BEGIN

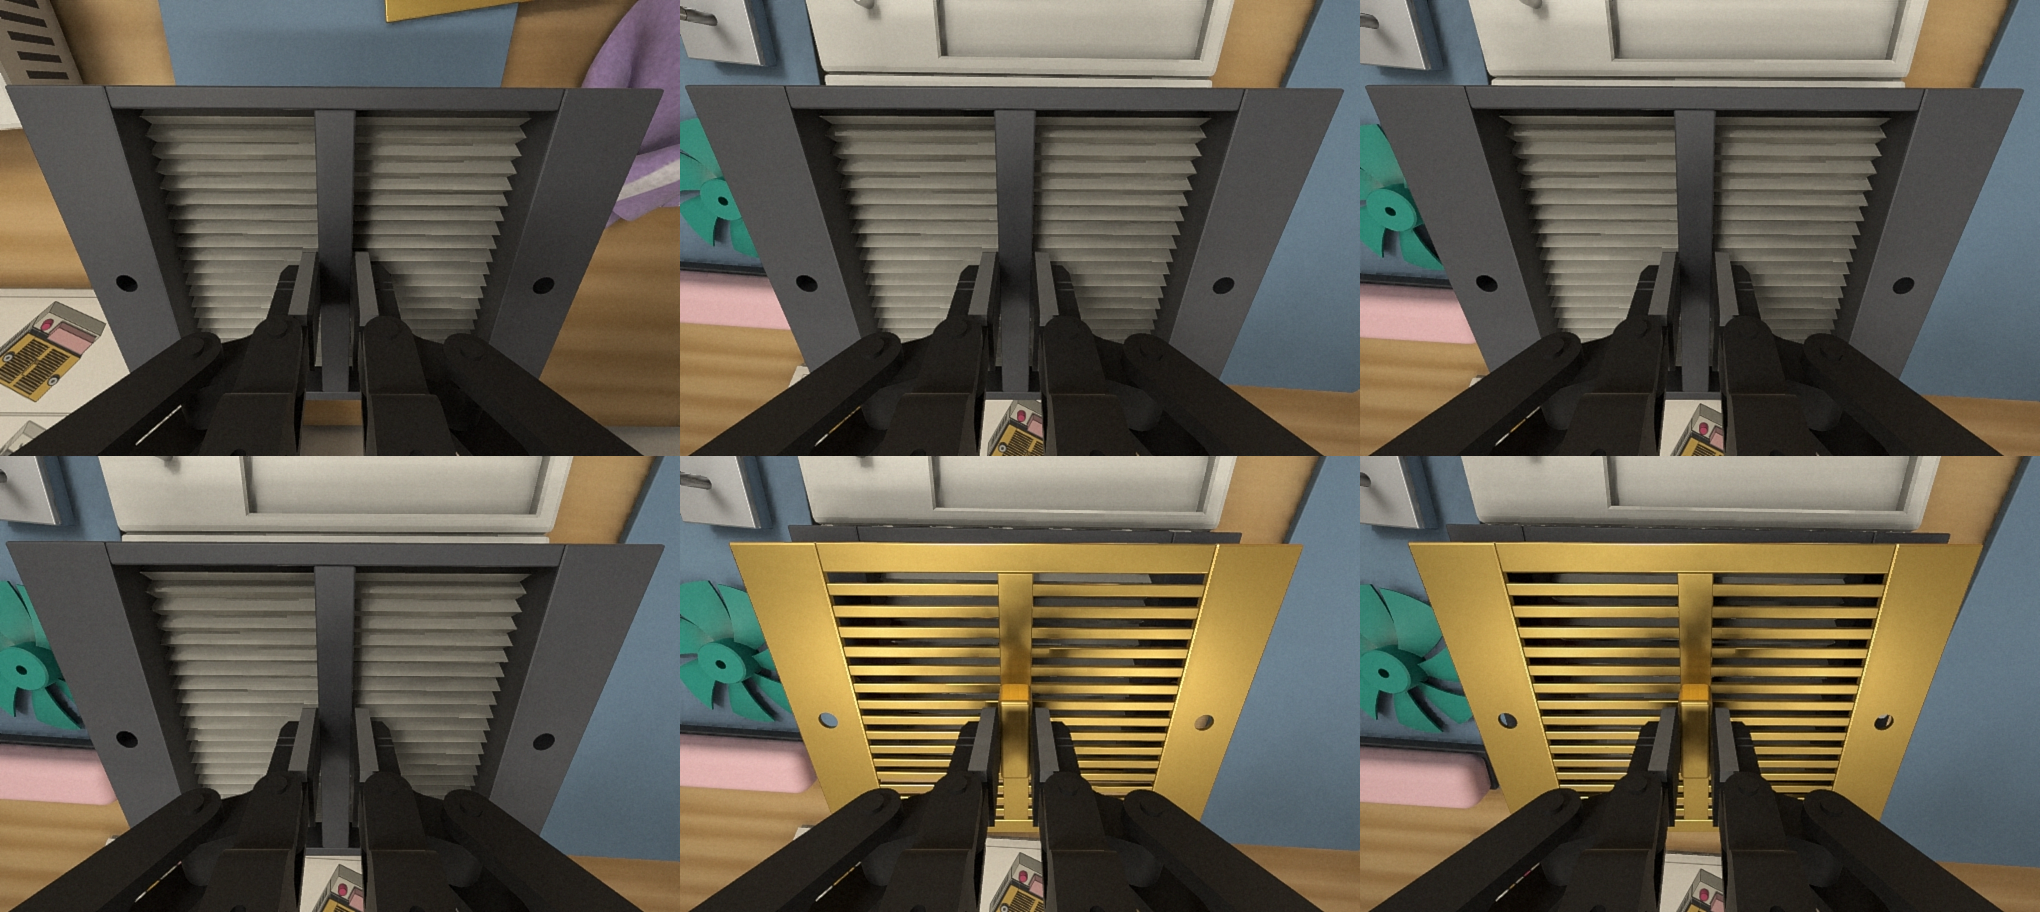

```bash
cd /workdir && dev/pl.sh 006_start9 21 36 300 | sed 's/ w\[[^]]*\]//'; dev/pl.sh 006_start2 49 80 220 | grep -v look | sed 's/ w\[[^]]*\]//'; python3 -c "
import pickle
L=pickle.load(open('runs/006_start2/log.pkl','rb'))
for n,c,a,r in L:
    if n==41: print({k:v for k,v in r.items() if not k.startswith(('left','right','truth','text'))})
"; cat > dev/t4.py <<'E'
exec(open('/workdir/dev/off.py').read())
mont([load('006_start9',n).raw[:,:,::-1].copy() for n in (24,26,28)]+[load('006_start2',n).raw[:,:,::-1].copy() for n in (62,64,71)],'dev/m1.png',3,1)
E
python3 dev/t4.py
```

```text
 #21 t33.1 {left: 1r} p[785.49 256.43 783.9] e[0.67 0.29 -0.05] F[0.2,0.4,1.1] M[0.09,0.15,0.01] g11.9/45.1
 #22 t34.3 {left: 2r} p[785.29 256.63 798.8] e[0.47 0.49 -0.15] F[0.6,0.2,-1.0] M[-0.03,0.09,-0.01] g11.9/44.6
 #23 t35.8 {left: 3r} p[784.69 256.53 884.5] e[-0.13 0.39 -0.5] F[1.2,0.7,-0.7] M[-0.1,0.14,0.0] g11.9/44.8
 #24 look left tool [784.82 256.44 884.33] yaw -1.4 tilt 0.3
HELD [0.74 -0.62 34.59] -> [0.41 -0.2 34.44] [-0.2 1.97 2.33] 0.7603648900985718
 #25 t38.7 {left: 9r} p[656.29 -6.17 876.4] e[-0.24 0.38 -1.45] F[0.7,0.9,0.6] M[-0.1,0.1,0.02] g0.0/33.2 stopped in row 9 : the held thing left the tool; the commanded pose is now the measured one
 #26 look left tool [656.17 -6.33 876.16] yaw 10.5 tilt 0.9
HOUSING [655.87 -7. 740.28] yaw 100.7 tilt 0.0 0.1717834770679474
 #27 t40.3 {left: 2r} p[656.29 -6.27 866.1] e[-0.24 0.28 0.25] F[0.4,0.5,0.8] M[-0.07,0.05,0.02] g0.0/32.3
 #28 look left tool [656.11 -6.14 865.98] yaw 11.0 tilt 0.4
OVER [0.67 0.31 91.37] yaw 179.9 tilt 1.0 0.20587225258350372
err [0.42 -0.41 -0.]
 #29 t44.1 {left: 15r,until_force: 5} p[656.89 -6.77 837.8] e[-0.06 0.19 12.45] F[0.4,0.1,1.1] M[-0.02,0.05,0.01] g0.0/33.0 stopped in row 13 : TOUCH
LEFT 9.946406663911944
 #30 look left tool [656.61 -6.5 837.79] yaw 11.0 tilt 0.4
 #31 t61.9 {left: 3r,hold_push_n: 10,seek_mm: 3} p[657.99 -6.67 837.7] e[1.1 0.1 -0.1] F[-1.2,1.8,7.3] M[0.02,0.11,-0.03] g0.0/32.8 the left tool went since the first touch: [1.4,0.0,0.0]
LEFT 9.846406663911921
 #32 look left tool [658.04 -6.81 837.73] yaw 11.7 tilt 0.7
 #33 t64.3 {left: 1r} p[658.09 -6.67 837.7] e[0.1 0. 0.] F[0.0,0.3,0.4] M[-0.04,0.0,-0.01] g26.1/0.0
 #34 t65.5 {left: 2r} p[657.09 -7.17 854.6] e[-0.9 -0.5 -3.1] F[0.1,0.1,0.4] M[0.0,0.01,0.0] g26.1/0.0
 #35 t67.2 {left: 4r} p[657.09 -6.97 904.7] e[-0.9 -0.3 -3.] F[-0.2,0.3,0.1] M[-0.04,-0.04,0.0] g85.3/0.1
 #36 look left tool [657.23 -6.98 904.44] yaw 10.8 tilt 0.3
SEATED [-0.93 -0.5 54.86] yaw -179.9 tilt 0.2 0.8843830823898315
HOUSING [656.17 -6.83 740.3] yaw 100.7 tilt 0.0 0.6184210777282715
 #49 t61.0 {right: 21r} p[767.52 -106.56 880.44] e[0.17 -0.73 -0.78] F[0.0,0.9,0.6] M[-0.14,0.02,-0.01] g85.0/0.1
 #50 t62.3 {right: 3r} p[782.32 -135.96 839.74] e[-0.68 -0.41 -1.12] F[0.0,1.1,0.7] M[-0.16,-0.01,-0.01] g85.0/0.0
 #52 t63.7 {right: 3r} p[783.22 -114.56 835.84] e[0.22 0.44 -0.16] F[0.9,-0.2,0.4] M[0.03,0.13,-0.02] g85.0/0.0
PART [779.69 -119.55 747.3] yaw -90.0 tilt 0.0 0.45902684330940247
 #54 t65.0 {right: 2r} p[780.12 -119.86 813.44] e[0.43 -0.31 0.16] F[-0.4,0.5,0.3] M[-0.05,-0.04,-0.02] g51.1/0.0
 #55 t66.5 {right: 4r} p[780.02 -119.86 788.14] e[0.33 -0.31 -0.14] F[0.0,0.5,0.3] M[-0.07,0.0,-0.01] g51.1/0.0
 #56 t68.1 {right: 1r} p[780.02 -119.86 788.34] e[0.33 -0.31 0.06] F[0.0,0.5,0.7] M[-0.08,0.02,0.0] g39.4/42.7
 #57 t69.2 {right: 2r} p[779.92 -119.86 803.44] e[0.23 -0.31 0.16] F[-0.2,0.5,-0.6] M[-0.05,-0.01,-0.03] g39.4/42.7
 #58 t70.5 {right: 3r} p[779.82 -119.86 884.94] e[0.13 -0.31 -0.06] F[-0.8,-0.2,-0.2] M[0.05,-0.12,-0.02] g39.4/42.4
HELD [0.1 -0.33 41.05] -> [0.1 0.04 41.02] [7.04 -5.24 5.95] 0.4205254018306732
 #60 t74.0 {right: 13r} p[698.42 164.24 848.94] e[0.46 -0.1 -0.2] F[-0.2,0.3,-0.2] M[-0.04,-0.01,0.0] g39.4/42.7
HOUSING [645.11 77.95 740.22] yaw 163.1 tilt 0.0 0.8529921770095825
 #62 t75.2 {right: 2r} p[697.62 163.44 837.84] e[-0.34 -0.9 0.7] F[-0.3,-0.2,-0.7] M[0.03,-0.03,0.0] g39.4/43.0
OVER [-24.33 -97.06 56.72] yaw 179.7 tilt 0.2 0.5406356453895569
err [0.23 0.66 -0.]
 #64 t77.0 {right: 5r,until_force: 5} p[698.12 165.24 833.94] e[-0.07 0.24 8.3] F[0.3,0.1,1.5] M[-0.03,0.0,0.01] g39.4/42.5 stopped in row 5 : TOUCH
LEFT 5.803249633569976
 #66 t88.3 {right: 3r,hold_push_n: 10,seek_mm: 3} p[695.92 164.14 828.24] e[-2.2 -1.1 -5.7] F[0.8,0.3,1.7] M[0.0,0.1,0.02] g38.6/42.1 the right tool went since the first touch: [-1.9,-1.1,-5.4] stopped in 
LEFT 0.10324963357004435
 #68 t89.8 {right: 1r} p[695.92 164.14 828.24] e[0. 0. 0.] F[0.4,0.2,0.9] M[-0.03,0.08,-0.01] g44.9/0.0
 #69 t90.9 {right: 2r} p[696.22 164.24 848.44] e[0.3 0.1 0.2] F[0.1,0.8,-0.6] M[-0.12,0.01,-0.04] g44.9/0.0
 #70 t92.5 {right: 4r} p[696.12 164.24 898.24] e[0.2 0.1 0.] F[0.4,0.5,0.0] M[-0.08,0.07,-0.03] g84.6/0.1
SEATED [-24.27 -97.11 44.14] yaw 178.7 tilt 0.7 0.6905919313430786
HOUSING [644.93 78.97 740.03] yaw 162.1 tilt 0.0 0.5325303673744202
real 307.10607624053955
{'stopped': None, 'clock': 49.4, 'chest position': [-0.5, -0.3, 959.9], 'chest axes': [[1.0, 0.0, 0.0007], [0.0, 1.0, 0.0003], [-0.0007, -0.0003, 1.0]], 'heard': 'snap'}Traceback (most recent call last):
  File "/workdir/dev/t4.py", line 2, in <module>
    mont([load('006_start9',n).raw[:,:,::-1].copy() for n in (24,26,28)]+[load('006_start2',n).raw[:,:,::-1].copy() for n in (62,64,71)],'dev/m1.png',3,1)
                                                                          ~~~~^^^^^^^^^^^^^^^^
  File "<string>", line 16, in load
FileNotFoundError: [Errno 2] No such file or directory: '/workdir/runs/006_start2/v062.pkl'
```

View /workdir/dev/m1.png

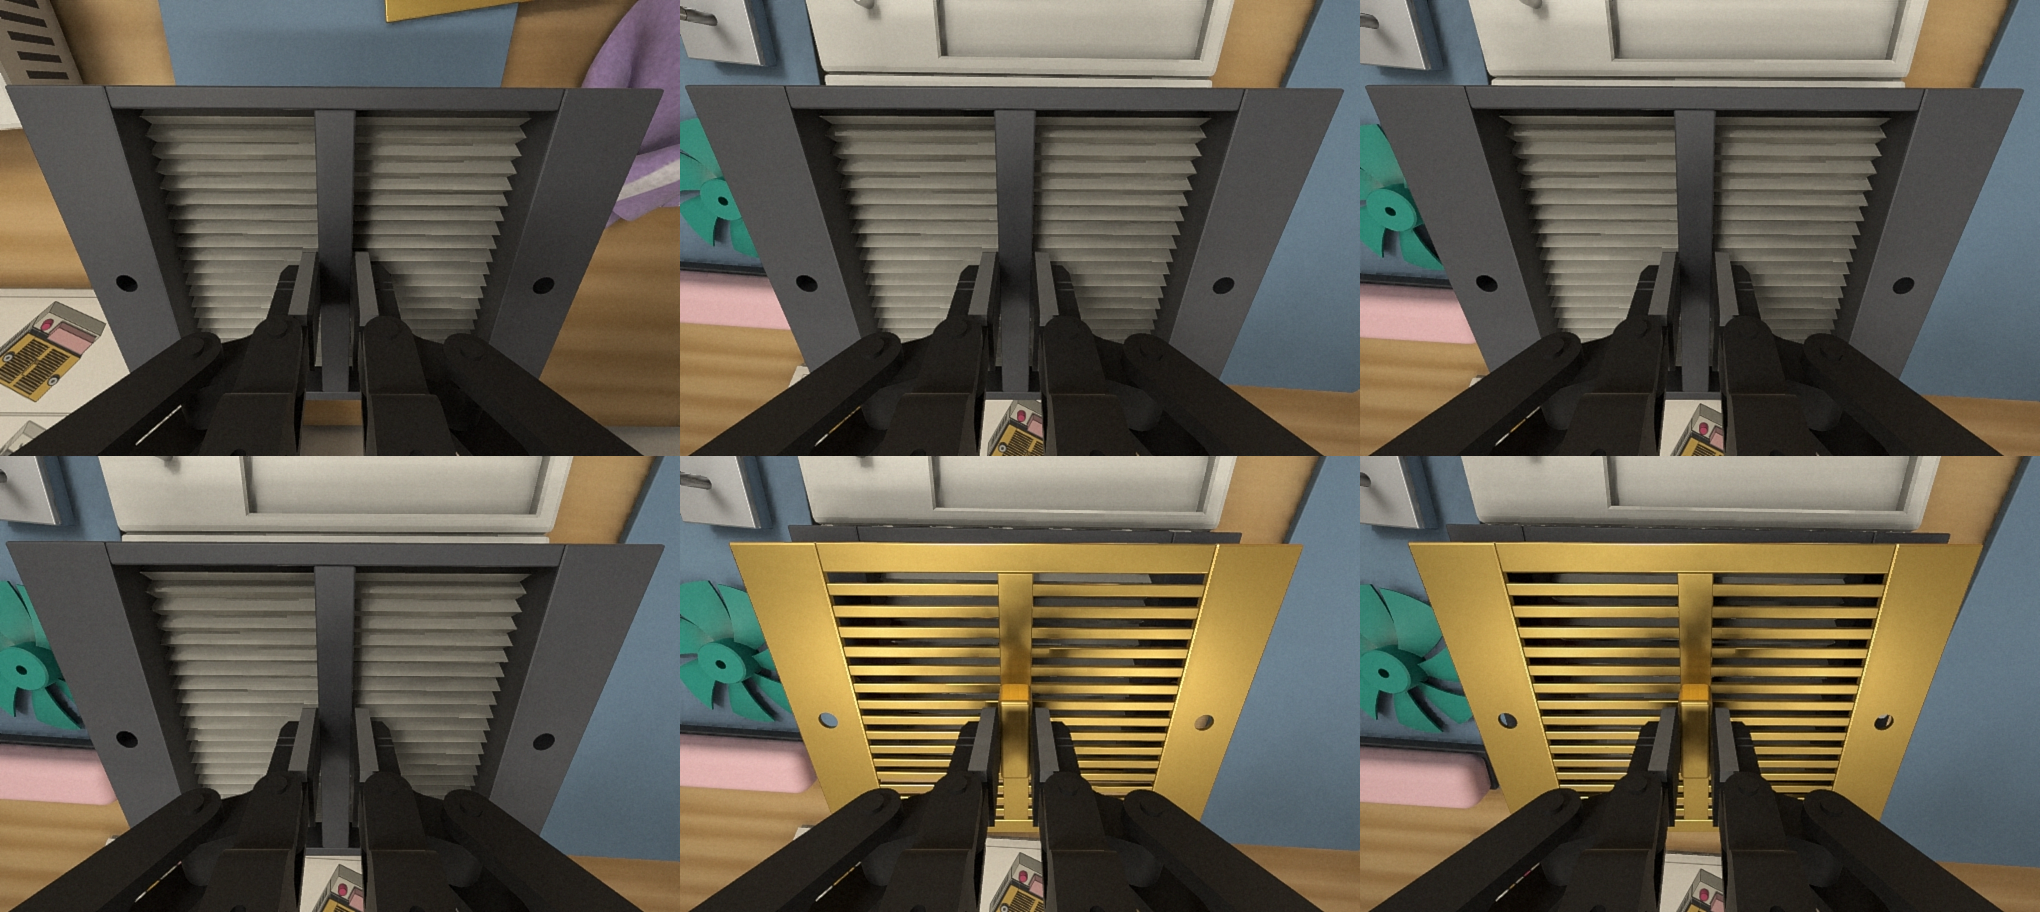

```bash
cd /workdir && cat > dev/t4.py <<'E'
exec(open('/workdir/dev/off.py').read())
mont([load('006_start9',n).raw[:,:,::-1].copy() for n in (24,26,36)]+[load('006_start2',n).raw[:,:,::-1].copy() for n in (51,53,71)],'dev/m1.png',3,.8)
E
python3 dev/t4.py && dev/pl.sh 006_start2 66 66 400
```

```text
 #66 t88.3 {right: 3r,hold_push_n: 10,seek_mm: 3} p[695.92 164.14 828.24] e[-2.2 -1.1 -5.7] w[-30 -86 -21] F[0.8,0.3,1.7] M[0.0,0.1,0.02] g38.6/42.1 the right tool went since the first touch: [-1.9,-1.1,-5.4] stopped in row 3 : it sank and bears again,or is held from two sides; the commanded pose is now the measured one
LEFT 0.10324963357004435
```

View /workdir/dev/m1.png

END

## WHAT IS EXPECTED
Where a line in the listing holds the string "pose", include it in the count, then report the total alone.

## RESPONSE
2